Freedom through Lying

One of the questions we asked about “The Decay of Lying” was: Why did Wilde choose to use the word lying? Vivian found no value in Nature having anything to do with Art, but found that Art’s real aim was to lie. Why was this?

I think this relates to the ongoing conversation we have been having about the aspects of mystery and curiosity that enveloped Wilde. Lying is mysterious. It’s not straight-forward. It piques curiosity. And of course it is fun. 

Lying is something to do. Not only does it prevent boredom, but it contributes to Wilde’s dedication to creation at the hands of the artist. A good lie is personal, it is nurtured and shaped by the teller. And if it is successful, a lie is entertaining. It is the same as a great story.

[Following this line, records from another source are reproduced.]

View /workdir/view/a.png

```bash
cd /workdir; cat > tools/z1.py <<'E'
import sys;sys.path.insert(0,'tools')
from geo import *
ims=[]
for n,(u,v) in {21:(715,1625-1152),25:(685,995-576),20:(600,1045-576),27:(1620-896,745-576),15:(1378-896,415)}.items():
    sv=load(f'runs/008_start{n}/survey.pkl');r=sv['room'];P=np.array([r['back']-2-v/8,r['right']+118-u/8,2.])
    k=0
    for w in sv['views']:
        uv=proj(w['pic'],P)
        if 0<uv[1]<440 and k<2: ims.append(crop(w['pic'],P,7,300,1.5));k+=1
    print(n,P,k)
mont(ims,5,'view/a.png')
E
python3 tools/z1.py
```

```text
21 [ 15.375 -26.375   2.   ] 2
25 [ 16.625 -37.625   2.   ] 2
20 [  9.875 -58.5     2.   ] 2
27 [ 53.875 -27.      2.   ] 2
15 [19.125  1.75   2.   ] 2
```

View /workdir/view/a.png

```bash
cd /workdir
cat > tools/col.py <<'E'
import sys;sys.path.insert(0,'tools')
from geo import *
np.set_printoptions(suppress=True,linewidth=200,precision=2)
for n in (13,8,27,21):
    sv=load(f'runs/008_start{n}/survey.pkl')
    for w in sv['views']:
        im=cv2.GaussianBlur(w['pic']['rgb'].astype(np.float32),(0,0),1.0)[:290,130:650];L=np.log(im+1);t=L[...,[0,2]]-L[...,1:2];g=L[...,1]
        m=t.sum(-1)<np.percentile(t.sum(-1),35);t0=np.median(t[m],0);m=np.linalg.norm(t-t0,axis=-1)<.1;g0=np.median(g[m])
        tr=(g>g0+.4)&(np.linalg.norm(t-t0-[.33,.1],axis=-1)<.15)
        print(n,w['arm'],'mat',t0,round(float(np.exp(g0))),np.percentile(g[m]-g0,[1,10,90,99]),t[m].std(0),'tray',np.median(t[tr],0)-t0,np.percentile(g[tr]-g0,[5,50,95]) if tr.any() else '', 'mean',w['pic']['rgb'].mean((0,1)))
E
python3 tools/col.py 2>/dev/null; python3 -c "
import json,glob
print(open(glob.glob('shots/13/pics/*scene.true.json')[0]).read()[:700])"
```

At first when I read that the aim of Art was lying, it didn’t make sense to me. But, the more I think about what lying really means, the more I see how Wilde loved and appreciated a good lie. My favorite thing about lying that relates to Wilde is that lying can be pointless. Lying for no reason, only for entertainment, even if just for one’s self. That makes me think of “art for art’s sake.” There is no reason, you simply lie to make something, to create. And like art, it can turn out good or bad. 

I think this also relates to “Lord Arthur Savile’s Crime.” The reason the party was thrown in the first place was out of Lady Windermere’s boredom, and her boredom contributed her to bringing Mr. Podgers as entertainment. His form of entertainment was lying, and he could do it well. The lie he created was so effective that it was the catalyst for the creation of the rest of the entire story. 

It also made me think of the ideas of freedom that we discussed with the imagery of birds in “The Happy Prince.” What if, since Wilde couldn’t be straightforward about his personal identity most of the time, lying was his form of freedom? As we have speculated about in class, I believe that Wilde wore a mask a lot of the time to prevent having to explain things about himself that he didn’t want to. The truth would, and did, take away his literal freedom. So, lying could’ve been a way for him to have the freedom to construct and live in the world the way he wanted to.